A View of Vintners at Boxley Kent, 
with Mr Whatman's Turkey Paper Mills (detail), Paul Sandby, 1794
Source: Austenonly

Barrell points in his article to the influence of a series of essays by William Pyne, 'The Rise and Progress of Watercolour Painting in England' (1823-4), which traced the shift from 'tinted drawing' (of which Sandby was the chief exponent) to the modern school of watercolour painting.  For Pyne, topographical images were views of ancient sites that would appeal to the antiquarian, as opposed to landscapes - rural scenes where specific buildings were secondary.  Clearly modern artists like Girtin and Turner painted both kinds of view, but later writers tended to associate their approach with the word 'landscape', whilst 'topography' became synonymous with the earlier, less sophisticated style.  In the nineteenth century the British Museum's collection of landscapes was split between those deemed art - filed in the Prints and Drawings collection - and a large group labeled 'topography' which was kept with maps in the library.

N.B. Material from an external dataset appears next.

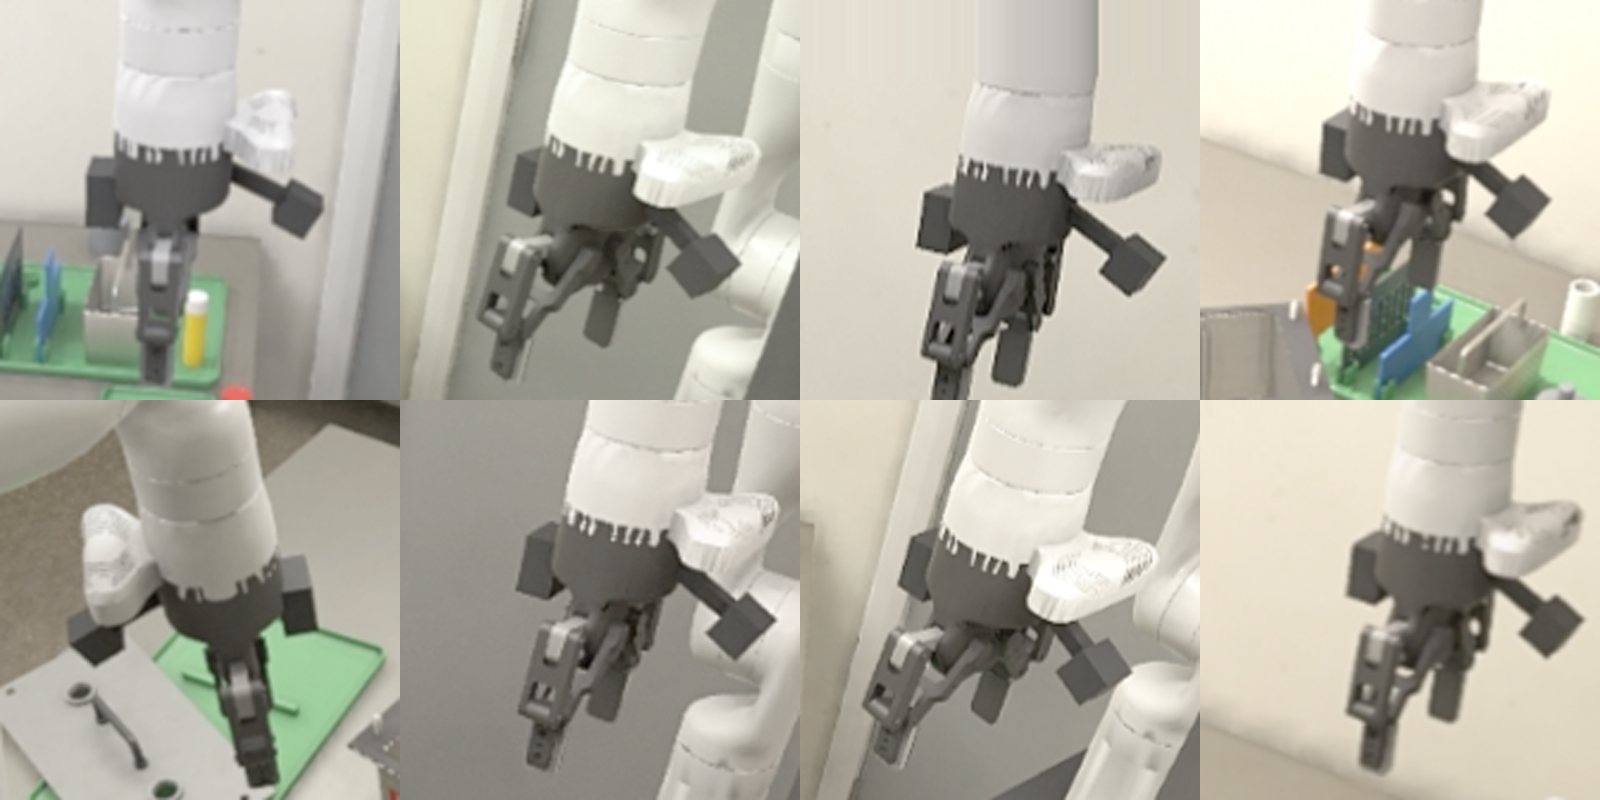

What did Paul Sandby's contemporaries understand by the word 'topographical' in relation to art?  John Barrell has been searching the online 18th century databases, checking the years between 1751 and 1800.  'I have had, in three separate searches over a fortnight, a total of between 2000 and 3000 hits for 'topographical'.  Sad I know, but that's what life is like for the semi-retired.'  Sad?  It sounds delightful fun, although I'm surprised there aren't students queuing up to help him.  Anyway, after stripping out repetitions, Barrell  reports that his pile of references was reduced down to 33: 'most of the time the adjective was used more or less as Pyne used it, in connection with images of old buildings of antiquarian interest.'  This suggests a much narrower sense of the word than we would expect given the range of scenes depicted by Paul Sandby and other 'topographical' artists.  As Barrell points out and the exhibition made clear, Sandby's landscape paintings are 'topographical' in the broader sense that we find in topographical writing - capable of conveying different aspects of a site's history, economy, architecture and natural features.  As such they may delight the cultural geographer (as Fuseli might now put it) but should also impress any interested contemporary viewer with what Stephen Daniels describes as 'the scope and intensity of 18th-century topographical art'.